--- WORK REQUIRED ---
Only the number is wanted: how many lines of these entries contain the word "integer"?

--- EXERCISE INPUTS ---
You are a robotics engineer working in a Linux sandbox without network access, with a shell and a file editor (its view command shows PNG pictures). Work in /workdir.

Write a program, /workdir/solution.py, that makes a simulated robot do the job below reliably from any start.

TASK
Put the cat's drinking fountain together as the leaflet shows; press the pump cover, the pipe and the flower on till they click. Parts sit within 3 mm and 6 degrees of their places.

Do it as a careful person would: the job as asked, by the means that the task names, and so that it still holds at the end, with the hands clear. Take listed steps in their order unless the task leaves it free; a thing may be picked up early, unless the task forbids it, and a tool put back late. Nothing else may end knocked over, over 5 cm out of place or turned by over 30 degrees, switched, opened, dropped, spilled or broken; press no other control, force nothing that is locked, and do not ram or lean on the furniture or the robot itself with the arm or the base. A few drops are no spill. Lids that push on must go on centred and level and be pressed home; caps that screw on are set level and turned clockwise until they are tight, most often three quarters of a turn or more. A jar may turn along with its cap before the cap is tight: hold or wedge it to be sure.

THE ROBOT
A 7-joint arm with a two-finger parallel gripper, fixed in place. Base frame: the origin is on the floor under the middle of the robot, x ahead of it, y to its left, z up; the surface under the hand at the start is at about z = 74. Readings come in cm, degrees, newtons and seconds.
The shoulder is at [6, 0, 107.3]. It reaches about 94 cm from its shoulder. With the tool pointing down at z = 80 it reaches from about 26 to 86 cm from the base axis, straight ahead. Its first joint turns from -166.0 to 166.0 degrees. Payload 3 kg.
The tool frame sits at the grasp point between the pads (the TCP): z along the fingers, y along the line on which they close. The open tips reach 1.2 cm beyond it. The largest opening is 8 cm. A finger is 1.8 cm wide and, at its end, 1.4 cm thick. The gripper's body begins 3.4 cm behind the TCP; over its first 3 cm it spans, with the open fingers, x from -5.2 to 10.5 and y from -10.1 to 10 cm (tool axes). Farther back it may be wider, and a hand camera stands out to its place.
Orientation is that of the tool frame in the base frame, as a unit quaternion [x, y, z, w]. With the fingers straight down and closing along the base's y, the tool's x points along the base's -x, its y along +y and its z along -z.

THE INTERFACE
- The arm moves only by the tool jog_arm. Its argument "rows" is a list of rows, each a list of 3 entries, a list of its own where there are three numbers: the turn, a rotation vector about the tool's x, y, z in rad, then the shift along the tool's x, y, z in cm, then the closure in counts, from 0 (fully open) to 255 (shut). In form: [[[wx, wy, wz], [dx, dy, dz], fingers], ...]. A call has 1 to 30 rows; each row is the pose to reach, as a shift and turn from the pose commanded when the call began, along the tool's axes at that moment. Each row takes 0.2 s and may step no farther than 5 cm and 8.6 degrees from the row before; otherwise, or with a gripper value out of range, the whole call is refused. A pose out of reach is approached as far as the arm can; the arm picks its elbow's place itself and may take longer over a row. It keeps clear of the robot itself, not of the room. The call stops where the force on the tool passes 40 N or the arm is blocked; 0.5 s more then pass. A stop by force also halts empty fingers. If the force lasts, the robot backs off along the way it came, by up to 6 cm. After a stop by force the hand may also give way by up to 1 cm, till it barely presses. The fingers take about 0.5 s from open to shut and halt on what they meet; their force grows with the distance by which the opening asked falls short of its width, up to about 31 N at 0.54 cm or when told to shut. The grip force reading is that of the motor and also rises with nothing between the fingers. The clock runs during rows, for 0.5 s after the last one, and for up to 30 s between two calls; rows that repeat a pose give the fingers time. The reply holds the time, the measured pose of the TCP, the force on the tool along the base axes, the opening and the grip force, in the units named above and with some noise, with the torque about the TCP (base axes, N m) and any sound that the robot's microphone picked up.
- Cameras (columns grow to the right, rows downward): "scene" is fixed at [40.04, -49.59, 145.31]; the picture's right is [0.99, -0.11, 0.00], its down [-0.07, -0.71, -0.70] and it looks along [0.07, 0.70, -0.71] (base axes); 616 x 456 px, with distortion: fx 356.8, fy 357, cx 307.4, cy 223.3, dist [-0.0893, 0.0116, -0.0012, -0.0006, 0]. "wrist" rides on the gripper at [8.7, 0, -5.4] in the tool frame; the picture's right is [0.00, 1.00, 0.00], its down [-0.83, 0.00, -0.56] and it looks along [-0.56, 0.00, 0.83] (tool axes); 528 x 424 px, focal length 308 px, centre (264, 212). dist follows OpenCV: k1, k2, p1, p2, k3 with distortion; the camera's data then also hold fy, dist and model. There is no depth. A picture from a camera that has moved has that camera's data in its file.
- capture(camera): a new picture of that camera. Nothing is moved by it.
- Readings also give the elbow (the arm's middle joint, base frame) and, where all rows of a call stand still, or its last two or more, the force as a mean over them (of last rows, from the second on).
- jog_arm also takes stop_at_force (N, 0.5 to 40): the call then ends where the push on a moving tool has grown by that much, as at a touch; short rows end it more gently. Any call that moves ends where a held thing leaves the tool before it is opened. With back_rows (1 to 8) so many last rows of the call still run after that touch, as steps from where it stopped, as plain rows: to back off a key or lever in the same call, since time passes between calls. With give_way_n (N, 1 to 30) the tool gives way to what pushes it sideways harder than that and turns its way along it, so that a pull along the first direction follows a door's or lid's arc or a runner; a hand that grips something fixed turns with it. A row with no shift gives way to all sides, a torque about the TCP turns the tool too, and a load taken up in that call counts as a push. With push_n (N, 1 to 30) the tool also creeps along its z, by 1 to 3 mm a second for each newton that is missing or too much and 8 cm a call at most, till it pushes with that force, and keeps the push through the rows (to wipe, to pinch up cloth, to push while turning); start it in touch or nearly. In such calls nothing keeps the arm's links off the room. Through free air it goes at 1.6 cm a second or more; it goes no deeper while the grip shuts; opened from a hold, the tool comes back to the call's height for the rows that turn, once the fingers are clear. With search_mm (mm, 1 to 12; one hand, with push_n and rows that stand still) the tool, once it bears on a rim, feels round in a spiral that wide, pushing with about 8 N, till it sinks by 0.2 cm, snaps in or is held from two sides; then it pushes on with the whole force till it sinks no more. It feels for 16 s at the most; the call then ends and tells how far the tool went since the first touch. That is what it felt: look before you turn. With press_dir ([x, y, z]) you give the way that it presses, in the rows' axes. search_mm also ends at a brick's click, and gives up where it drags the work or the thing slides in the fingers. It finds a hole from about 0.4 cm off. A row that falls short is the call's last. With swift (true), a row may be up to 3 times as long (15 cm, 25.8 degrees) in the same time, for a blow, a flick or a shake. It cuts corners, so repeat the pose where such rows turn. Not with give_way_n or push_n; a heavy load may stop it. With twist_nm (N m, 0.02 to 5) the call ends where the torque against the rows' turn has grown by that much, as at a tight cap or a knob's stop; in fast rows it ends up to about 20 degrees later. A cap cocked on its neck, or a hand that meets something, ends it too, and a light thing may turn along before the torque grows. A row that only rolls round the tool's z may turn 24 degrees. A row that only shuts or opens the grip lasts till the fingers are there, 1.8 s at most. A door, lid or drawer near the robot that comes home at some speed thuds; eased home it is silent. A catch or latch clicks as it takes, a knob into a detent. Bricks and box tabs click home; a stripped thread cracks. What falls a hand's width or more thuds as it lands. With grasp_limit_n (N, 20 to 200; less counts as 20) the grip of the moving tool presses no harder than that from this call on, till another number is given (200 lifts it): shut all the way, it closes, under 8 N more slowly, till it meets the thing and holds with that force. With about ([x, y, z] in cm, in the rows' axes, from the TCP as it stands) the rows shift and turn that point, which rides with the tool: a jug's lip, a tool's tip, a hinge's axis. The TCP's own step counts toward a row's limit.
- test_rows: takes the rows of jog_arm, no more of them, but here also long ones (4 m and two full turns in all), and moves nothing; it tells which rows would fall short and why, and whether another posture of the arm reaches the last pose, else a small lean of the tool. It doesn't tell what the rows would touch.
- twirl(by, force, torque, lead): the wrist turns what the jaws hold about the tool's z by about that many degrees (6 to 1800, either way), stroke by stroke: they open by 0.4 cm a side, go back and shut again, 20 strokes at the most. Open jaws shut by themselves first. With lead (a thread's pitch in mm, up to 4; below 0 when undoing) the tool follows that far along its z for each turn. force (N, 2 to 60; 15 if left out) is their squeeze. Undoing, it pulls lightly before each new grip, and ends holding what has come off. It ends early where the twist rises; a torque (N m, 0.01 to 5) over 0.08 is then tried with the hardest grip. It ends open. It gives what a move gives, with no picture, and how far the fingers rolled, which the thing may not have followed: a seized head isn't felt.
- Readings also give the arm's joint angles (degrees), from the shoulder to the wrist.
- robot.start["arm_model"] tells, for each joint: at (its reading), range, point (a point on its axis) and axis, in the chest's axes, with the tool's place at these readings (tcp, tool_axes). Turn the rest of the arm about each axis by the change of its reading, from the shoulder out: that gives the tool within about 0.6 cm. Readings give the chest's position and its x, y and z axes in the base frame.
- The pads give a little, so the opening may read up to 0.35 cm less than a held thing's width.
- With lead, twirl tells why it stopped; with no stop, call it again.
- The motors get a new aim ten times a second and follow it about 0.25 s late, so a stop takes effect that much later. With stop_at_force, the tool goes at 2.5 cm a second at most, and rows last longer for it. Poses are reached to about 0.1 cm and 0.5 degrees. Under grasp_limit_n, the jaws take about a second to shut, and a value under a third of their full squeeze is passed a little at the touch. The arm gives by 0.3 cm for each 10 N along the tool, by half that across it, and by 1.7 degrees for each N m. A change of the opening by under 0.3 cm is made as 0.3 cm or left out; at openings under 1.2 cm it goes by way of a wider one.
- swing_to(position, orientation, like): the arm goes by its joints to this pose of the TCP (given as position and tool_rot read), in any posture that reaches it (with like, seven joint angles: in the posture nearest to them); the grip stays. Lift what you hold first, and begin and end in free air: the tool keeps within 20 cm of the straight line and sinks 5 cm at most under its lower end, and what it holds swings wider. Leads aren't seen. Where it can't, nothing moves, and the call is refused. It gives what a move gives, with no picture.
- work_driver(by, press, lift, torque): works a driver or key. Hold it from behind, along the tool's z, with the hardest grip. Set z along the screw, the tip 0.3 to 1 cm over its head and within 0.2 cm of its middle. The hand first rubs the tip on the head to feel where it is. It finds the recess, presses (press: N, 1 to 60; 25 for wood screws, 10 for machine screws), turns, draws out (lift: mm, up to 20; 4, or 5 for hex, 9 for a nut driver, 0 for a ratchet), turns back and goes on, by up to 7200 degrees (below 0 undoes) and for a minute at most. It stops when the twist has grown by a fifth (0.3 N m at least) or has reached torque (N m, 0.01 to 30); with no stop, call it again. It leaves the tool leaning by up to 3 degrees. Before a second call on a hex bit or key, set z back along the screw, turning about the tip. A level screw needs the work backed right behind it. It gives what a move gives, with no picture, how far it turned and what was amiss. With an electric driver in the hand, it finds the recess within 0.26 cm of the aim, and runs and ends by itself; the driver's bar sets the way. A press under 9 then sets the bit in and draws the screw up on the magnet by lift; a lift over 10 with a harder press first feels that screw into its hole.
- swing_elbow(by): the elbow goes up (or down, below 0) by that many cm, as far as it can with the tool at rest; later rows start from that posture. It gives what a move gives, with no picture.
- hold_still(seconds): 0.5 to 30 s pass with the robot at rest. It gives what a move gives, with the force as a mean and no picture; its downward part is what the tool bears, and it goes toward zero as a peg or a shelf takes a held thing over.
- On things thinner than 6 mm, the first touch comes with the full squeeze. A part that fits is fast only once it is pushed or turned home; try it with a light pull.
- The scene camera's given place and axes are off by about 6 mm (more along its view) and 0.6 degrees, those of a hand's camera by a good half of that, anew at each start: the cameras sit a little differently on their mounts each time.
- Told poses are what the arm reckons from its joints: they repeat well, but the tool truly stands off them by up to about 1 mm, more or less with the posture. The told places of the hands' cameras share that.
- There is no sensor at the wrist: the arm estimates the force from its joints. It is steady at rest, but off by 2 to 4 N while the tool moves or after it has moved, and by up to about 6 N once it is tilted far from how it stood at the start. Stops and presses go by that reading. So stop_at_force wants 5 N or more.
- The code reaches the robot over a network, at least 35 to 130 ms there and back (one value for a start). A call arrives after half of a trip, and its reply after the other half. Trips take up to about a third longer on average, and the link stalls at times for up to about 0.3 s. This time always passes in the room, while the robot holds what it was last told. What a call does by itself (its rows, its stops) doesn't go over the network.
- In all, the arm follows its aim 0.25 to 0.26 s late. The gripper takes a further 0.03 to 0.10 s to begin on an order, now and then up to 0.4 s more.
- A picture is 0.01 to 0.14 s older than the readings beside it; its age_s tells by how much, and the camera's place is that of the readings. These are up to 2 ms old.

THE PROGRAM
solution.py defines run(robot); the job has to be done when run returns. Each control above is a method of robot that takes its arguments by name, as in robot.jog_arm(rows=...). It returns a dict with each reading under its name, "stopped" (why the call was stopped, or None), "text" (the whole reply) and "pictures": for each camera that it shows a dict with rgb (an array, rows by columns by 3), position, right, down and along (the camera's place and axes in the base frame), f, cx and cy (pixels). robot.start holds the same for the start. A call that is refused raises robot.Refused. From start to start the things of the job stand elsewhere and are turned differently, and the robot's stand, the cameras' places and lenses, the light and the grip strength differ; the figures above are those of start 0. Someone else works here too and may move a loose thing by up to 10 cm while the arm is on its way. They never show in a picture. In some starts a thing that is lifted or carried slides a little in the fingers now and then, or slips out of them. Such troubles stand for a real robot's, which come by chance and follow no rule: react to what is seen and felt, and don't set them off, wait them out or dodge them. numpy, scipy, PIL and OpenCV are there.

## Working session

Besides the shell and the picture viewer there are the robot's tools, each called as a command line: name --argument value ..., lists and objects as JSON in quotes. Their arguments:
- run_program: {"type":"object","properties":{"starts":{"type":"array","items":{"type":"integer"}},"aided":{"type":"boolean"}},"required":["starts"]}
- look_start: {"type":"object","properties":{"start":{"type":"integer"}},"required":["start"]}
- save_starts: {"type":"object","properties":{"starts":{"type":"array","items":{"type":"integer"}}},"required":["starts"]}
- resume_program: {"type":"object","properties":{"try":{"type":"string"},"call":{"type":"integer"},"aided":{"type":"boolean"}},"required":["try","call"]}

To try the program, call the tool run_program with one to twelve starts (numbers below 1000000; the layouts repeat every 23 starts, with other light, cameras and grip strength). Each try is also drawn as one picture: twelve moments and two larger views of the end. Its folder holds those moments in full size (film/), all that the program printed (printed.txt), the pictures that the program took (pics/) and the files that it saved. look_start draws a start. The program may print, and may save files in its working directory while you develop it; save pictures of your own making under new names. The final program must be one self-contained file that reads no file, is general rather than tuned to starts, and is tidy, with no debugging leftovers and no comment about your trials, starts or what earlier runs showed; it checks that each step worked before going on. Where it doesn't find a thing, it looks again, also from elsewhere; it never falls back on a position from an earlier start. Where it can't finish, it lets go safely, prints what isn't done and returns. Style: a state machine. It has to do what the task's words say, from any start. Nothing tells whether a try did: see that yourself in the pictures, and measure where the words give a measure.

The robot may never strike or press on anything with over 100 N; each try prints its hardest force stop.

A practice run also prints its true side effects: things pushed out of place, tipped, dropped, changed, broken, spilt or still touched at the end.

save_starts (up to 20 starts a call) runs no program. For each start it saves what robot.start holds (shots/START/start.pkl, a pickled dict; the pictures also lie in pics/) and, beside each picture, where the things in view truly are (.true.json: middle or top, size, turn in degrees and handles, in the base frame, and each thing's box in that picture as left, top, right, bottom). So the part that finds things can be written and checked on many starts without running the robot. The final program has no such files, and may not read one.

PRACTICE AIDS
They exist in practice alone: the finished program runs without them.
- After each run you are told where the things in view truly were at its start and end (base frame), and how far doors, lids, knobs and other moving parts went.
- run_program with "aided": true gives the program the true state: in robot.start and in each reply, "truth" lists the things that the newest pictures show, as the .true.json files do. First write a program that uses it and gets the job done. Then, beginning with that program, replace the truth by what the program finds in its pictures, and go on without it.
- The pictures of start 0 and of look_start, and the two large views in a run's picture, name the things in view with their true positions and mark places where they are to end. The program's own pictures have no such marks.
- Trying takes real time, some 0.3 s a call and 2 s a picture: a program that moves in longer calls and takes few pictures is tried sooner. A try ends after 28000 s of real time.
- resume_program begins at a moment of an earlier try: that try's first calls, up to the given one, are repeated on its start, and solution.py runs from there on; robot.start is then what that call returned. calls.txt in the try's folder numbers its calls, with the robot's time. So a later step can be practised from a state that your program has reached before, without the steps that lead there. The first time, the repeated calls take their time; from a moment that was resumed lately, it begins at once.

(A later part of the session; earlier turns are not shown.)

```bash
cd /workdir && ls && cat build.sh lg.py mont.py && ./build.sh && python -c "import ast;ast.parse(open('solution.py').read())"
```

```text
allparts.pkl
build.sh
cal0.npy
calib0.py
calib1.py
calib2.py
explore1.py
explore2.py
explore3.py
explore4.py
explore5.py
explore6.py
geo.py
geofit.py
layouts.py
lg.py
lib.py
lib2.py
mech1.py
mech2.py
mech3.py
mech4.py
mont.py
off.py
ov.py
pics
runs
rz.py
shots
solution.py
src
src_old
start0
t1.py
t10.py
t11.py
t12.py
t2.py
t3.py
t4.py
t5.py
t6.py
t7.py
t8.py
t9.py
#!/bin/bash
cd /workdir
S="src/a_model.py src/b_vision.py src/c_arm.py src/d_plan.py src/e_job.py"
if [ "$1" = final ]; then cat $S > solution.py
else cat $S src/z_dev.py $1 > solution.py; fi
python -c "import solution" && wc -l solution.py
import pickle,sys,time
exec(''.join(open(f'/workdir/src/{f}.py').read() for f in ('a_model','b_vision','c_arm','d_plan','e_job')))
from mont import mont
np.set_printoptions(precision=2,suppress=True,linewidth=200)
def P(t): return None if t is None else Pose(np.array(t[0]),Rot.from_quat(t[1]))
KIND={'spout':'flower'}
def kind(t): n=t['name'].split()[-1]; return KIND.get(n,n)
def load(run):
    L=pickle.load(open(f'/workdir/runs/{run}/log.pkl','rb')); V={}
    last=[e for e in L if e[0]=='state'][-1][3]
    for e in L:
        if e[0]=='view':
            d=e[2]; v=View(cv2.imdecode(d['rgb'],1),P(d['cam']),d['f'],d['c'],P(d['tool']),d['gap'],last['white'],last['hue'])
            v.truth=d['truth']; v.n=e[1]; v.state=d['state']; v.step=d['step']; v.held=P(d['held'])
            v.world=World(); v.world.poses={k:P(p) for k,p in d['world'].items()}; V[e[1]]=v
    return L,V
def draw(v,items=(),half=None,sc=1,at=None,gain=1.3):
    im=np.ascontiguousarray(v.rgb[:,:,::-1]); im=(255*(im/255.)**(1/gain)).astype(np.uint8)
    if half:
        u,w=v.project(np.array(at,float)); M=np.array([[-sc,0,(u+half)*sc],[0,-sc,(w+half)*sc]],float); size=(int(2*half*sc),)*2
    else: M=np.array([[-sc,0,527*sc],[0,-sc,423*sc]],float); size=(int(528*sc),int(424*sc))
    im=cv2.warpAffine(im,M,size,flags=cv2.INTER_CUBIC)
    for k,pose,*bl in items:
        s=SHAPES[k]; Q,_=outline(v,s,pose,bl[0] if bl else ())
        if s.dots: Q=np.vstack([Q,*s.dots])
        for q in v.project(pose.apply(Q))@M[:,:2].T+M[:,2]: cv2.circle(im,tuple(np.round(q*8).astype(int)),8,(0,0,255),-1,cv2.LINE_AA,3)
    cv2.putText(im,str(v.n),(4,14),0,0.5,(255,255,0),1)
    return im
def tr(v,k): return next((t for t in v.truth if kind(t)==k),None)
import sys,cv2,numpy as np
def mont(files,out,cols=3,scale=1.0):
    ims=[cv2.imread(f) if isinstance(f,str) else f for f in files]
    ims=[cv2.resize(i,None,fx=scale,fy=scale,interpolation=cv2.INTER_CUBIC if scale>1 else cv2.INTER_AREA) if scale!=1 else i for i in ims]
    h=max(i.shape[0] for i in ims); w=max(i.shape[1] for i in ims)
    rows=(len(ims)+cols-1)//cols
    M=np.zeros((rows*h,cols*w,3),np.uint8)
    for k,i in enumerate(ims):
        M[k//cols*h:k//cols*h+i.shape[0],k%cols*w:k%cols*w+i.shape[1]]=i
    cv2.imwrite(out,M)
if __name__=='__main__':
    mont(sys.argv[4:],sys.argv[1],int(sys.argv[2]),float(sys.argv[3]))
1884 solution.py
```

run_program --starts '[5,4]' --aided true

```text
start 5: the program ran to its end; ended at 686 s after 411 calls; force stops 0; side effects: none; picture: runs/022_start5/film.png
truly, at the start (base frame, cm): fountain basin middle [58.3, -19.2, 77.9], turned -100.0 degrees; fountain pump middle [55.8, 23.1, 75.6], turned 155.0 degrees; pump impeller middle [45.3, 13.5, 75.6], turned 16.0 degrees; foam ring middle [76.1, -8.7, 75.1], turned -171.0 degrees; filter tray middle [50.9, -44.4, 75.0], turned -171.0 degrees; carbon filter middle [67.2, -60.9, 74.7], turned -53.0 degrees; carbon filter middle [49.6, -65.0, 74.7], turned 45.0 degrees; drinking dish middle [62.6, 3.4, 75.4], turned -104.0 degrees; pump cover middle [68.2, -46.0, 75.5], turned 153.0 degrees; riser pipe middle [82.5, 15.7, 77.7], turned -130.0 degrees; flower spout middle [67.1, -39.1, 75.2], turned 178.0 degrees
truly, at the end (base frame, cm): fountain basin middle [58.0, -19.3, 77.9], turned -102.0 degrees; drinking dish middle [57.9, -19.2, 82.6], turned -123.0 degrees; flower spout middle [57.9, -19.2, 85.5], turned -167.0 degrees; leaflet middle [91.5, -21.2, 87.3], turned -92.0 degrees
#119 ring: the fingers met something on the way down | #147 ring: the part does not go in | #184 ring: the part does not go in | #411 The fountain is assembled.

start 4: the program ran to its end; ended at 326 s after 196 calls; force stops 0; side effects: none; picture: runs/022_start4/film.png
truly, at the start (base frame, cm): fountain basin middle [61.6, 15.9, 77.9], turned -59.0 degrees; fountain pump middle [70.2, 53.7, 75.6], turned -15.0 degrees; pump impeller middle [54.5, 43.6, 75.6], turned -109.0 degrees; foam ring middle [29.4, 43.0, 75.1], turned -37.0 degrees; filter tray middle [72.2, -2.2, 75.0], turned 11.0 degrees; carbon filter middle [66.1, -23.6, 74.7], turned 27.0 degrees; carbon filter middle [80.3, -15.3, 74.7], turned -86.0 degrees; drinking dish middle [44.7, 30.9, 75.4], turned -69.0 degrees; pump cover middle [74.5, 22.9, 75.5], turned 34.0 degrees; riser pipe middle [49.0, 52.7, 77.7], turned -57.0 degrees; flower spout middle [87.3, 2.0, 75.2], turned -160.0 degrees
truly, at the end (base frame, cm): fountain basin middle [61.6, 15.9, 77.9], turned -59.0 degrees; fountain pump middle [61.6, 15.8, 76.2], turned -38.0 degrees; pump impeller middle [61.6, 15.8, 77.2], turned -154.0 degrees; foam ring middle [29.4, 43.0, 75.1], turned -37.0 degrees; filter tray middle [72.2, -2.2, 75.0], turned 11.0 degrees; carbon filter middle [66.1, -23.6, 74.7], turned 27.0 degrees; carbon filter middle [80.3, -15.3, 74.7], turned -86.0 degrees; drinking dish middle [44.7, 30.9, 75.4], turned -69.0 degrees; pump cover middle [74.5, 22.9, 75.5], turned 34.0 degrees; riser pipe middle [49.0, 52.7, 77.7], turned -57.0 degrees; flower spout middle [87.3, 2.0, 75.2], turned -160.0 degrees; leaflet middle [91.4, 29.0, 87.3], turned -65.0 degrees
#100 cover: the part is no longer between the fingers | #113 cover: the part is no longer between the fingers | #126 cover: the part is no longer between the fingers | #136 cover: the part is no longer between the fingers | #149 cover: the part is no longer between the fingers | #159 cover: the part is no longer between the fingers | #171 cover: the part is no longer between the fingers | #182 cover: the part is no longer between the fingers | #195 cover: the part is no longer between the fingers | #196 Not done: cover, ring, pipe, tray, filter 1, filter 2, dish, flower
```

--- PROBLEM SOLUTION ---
4